Description
Keto Lemon Meringue Pie is a bright, tangy, and low-carb dessert featuring a buttery almond flour crust, silky lemon filling, and a light, fluffy meringue topping, perfect for a ketogenic lifestyle.
Ingredients
- 1 1/2 cups almond flour
- 1/4 cup powdered erythritol
- 1/4 teaspoon salt
- 1/4 cup unsalted butter, melted
- 1 teaspoon vanilla extract
- 1 cup fresh lemon juice
- 1 tablespoon lemon zest
- 3/4 cup granulated erythritol
- 3 large eggs
- 3 large egg yolks
- 1/2 cup unsalted butter, cubed
- 4 large egg whites
- 1/2 cup powdered erythritol (for meringue)

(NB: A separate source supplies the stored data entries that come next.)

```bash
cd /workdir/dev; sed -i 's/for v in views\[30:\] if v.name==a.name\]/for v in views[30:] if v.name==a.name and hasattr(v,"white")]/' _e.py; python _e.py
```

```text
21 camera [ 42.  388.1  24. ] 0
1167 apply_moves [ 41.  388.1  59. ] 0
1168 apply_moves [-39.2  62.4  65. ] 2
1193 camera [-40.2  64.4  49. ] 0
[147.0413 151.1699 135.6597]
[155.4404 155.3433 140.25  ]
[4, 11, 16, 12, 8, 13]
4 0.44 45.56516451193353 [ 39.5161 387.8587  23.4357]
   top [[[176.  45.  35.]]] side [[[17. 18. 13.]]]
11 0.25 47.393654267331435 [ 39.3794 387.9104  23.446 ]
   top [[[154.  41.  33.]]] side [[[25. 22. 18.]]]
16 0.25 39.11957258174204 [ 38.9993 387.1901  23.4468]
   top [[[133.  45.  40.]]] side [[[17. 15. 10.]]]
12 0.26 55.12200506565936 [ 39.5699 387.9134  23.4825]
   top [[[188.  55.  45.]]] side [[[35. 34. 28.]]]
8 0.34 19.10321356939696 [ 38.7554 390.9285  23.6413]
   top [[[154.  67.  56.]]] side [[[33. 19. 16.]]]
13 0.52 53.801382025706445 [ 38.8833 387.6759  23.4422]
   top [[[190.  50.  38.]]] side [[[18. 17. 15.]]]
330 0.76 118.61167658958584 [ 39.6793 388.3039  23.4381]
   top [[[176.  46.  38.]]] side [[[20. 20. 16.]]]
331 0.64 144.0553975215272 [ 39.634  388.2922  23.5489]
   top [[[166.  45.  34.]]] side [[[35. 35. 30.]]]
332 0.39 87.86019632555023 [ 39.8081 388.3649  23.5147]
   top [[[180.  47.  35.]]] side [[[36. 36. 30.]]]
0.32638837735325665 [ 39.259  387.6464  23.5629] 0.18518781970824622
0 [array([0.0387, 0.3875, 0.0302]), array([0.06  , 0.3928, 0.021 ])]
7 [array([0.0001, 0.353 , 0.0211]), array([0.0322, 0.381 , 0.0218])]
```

- 1/2 teaspoon cream of tartar
- 1 teaspoon vanilla extract (for meringue)
Instructions
- Preheat oven to 180°C. Mix almond flour, powdered erythritol, and salt. Add melted butter and vanilla to form dough. Press into pie pan and bake 10–12 minutes. Cool completely.
- In a saucepan, whisk lemon juice, zest, erythritol, eggs, and yolks over medium heat. Stir constantly until thickened. Add butter gradually until smooth. Pour into crust and chill at least 2 hours.
- Beat egg whites with cream of tartar until soft peaks form. Gradually add powdered erythritol and beat to stiff peaks. Mix in vanilla.
- Spread meringue over chilled filling, sealing edges. Create peaks and lightly toast under broiler or with torch.
- Cool slightly, slice, and serve chilled.
Notes
- Use fresh lemon juice for best flavor.
- Whisk filling constantly to avoid curdling.
- Ensure stiff peaks for stable meringue.
- Chill thoroughly before serving for best texture.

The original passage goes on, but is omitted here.